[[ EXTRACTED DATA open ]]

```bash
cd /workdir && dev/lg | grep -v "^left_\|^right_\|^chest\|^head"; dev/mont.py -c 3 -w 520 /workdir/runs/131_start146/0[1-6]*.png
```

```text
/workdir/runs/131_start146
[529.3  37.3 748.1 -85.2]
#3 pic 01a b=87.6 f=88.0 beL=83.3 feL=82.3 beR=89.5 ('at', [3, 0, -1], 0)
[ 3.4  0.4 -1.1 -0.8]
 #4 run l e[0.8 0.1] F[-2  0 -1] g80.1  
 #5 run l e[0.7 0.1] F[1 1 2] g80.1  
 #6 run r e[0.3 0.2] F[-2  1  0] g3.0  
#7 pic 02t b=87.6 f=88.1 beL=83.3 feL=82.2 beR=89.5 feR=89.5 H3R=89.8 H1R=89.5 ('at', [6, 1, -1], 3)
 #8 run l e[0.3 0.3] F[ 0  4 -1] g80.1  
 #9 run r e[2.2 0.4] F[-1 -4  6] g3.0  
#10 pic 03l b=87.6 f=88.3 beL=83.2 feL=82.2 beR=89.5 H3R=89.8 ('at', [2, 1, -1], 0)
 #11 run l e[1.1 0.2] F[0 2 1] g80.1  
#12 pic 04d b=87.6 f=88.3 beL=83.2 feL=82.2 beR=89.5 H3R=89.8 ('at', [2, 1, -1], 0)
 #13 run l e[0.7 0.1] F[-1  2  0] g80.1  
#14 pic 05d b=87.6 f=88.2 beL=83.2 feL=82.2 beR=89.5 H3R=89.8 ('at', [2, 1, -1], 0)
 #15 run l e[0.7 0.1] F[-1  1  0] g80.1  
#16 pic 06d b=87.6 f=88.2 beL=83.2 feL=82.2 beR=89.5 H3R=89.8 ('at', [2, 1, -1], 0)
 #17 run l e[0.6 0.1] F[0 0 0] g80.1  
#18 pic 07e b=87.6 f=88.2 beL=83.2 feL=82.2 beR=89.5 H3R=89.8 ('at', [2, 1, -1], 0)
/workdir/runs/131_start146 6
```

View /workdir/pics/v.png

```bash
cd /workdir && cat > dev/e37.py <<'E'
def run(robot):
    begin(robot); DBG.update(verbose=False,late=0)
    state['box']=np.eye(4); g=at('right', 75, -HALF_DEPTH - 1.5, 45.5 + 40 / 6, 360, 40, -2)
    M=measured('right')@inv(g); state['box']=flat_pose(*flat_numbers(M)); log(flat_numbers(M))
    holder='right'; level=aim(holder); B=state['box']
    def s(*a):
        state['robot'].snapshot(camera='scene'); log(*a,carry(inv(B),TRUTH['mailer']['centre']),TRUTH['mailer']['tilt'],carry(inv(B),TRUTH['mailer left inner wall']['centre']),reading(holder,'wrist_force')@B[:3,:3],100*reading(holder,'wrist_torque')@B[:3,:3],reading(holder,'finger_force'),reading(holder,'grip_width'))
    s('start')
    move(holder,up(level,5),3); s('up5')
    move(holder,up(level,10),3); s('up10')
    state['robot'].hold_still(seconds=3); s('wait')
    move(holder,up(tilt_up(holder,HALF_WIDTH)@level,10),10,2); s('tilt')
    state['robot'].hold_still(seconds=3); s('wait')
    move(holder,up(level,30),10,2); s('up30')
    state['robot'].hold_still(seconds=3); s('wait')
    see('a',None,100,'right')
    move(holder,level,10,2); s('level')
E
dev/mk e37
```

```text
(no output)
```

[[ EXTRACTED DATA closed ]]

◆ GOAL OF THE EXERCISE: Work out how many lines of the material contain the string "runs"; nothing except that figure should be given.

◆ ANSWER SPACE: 3